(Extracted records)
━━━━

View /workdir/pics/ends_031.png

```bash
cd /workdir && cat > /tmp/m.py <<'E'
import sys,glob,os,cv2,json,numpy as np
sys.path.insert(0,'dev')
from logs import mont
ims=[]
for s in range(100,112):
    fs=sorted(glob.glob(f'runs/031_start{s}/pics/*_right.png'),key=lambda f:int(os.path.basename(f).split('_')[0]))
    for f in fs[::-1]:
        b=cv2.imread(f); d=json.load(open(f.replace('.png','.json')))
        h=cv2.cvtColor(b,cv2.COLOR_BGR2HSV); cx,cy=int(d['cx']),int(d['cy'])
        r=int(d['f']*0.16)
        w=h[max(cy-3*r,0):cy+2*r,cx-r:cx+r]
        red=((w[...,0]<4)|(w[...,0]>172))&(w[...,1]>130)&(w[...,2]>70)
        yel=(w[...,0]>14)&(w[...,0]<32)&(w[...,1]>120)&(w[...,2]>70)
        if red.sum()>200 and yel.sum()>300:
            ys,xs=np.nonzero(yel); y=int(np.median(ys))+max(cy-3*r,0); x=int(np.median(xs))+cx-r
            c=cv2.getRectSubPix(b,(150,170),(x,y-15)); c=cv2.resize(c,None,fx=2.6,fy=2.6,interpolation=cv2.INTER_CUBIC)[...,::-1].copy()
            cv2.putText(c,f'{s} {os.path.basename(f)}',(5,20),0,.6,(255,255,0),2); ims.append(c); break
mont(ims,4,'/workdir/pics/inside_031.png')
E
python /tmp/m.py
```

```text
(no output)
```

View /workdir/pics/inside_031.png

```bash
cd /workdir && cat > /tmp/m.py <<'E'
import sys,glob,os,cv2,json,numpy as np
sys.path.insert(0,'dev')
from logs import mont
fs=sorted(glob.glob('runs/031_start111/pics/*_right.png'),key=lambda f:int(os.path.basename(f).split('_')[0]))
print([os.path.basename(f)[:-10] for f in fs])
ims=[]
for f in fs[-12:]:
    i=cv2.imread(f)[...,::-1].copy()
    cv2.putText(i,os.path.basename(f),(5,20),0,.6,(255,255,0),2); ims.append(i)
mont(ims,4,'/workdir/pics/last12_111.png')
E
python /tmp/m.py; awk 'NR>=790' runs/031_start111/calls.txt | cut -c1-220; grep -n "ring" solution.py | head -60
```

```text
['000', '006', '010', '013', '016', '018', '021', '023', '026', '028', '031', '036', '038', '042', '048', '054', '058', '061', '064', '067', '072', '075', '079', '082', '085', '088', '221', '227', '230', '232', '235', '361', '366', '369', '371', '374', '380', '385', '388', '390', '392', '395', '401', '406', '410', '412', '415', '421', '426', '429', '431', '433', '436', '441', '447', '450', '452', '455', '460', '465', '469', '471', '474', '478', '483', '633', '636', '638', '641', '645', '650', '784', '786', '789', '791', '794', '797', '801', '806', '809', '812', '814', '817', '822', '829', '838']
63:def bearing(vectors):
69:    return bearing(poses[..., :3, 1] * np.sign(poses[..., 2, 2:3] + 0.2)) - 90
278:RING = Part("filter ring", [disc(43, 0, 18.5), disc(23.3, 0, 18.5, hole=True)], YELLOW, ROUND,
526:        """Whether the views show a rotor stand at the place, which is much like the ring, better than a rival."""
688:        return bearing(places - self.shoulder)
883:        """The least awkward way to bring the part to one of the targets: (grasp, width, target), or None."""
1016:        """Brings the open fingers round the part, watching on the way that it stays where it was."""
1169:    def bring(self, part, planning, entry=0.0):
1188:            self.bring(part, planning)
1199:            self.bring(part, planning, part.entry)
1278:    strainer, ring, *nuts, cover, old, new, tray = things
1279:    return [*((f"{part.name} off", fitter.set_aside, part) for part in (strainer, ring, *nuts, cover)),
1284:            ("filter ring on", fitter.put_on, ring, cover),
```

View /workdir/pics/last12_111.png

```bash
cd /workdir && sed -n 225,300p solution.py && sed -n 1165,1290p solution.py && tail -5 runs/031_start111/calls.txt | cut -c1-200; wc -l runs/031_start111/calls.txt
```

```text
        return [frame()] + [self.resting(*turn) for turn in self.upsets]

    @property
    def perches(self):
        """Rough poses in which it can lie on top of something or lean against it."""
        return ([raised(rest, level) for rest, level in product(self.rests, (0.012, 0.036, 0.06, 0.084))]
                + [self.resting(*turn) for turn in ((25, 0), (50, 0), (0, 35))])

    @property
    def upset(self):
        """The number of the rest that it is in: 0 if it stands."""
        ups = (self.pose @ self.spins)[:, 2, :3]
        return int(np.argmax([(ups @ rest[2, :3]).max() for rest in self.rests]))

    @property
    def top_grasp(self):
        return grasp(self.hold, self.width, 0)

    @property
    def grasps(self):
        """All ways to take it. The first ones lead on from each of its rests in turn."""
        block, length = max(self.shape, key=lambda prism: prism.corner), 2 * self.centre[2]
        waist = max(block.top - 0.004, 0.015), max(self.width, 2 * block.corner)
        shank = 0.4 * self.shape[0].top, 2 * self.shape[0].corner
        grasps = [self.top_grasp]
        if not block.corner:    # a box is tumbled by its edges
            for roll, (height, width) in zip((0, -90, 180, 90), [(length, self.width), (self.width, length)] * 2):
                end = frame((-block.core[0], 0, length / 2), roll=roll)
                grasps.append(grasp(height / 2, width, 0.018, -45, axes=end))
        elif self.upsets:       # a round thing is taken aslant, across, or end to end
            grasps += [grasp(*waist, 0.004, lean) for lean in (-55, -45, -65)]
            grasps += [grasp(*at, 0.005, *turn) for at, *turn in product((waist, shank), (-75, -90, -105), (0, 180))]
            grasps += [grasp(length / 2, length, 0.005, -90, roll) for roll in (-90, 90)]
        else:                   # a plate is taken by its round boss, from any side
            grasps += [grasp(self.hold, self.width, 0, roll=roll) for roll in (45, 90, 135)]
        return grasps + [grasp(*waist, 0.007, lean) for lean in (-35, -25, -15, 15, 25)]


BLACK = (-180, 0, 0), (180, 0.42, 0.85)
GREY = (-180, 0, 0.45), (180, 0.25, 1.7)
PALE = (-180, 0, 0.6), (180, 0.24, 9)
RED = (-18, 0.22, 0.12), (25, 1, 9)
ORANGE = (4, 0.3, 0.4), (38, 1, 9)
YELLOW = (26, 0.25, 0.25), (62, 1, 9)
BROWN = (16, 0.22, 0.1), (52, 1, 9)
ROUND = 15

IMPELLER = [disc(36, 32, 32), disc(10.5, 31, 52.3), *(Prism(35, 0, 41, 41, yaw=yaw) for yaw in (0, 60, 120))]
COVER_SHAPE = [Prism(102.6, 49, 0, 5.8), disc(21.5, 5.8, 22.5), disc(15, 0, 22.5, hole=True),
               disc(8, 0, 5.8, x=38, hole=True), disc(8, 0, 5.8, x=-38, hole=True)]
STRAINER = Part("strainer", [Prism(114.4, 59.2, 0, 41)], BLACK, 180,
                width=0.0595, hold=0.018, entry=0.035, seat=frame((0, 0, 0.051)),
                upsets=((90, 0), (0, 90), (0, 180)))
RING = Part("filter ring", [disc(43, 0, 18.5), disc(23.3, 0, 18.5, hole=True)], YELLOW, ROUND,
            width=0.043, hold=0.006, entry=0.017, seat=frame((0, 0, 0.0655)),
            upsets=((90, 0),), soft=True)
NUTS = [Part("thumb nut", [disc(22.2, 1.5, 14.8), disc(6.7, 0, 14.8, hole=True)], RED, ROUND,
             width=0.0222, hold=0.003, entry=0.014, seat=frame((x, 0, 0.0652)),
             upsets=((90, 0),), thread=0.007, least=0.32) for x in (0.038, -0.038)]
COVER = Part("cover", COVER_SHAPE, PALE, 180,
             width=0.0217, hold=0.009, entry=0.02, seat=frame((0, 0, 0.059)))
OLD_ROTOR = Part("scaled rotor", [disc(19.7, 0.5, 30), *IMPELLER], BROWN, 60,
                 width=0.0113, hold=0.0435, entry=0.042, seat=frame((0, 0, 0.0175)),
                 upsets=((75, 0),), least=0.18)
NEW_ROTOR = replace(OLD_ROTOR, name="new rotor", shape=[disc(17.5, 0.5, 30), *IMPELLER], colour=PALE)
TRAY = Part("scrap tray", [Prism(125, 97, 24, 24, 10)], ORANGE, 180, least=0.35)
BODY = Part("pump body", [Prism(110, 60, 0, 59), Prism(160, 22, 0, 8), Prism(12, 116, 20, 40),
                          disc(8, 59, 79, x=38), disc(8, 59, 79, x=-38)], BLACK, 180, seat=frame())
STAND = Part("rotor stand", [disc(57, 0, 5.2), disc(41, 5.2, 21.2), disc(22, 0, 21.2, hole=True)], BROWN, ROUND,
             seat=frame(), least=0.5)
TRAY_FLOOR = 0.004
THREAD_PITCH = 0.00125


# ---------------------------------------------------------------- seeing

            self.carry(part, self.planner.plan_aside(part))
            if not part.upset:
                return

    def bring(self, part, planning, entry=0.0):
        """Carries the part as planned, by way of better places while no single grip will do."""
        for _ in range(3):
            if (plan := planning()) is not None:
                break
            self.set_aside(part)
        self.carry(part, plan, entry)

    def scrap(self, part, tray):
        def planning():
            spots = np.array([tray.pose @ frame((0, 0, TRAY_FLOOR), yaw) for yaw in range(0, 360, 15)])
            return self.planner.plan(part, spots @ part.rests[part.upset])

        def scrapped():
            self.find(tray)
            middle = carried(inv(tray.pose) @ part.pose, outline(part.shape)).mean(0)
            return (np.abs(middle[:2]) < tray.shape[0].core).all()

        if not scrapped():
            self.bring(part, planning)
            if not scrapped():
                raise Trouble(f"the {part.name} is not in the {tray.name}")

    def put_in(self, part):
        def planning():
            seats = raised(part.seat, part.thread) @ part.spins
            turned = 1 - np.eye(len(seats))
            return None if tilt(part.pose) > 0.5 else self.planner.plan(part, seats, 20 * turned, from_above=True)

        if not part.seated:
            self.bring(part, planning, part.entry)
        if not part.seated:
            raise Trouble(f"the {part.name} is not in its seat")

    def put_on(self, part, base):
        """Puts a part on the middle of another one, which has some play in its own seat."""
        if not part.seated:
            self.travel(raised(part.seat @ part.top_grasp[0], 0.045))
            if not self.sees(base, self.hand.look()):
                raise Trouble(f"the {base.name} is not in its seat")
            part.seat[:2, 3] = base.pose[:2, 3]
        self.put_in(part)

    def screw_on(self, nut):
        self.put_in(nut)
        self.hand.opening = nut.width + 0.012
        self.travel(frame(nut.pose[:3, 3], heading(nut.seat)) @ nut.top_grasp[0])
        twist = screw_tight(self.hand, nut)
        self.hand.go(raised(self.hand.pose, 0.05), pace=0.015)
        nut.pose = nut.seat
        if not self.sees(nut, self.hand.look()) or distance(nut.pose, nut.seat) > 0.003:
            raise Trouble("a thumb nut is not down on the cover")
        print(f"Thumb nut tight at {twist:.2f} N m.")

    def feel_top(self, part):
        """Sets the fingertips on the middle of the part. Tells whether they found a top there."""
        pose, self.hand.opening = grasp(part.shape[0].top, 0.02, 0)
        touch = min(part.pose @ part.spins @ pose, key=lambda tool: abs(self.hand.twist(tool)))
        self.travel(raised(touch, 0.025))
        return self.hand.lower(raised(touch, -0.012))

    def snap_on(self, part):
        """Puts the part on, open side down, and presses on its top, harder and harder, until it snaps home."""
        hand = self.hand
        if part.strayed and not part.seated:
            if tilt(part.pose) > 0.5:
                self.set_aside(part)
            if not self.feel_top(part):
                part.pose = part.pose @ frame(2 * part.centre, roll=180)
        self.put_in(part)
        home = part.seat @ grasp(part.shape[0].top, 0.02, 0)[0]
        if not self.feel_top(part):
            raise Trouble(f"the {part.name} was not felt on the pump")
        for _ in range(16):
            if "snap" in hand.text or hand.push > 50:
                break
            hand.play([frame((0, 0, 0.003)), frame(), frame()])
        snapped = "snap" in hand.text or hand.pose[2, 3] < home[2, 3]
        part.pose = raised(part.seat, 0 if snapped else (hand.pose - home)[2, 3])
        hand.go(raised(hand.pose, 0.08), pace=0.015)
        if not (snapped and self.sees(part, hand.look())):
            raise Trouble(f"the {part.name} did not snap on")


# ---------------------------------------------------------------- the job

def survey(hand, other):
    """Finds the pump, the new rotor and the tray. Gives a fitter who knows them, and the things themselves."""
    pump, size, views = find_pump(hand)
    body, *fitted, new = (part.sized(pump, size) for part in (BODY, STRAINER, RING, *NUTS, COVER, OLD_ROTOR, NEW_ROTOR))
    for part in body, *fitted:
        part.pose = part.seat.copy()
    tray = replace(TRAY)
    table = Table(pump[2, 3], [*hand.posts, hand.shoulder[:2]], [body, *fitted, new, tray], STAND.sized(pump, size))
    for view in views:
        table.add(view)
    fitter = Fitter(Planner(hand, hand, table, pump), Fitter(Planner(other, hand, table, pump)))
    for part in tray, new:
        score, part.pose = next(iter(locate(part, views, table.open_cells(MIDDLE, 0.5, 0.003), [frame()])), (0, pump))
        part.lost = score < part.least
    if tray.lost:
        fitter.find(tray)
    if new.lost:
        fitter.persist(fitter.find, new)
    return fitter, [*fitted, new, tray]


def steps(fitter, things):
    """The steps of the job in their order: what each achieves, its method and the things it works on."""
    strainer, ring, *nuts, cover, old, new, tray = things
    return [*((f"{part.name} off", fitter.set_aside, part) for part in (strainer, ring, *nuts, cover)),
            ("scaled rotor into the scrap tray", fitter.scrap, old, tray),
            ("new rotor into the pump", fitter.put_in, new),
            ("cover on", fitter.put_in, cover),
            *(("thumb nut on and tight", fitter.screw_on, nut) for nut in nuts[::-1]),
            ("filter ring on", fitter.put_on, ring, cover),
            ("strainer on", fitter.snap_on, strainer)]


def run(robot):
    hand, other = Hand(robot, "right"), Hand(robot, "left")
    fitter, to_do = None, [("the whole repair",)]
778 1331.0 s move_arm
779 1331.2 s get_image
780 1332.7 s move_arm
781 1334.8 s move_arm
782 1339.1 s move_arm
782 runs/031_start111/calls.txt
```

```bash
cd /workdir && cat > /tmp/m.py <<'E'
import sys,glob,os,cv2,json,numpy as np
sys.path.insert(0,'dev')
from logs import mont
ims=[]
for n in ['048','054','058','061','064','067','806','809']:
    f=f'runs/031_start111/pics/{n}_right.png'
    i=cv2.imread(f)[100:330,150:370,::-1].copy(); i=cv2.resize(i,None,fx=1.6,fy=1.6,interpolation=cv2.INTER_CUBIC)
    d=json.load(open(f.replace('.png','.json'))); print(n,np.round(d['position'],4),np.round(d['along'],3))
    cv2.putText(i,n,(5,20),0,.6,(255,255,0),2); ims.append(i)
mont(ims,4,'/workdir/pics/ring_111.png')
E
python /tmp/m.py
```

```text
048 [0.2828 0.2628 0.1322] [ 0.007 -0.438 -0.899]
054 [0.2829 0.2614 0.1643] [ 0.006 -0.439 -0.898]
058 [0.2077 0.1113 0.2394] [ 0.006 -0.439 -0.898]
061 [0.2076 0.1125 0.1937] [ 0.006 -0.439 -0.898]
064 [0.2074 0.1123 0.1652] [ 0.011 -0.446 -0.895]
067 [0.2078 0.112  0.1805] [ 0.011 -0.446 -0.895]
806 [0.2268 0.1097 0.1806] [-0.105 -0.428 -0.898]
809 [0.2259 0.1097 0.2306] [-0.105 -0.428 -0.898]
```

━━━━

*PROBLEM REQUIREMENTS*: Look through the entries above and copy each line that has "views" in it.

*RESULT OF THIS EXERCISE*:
526:        """Whether the views show a rotor stand at the place, which is much like the ring, better than a rival."""
    pump, size, views = find_pump(hand)
    for view in views:
        score, part.pose = next(iter(locate(part, views, table.open_cells(MIDDLE, 0.5, 0.003), [frame()])), (0, pump))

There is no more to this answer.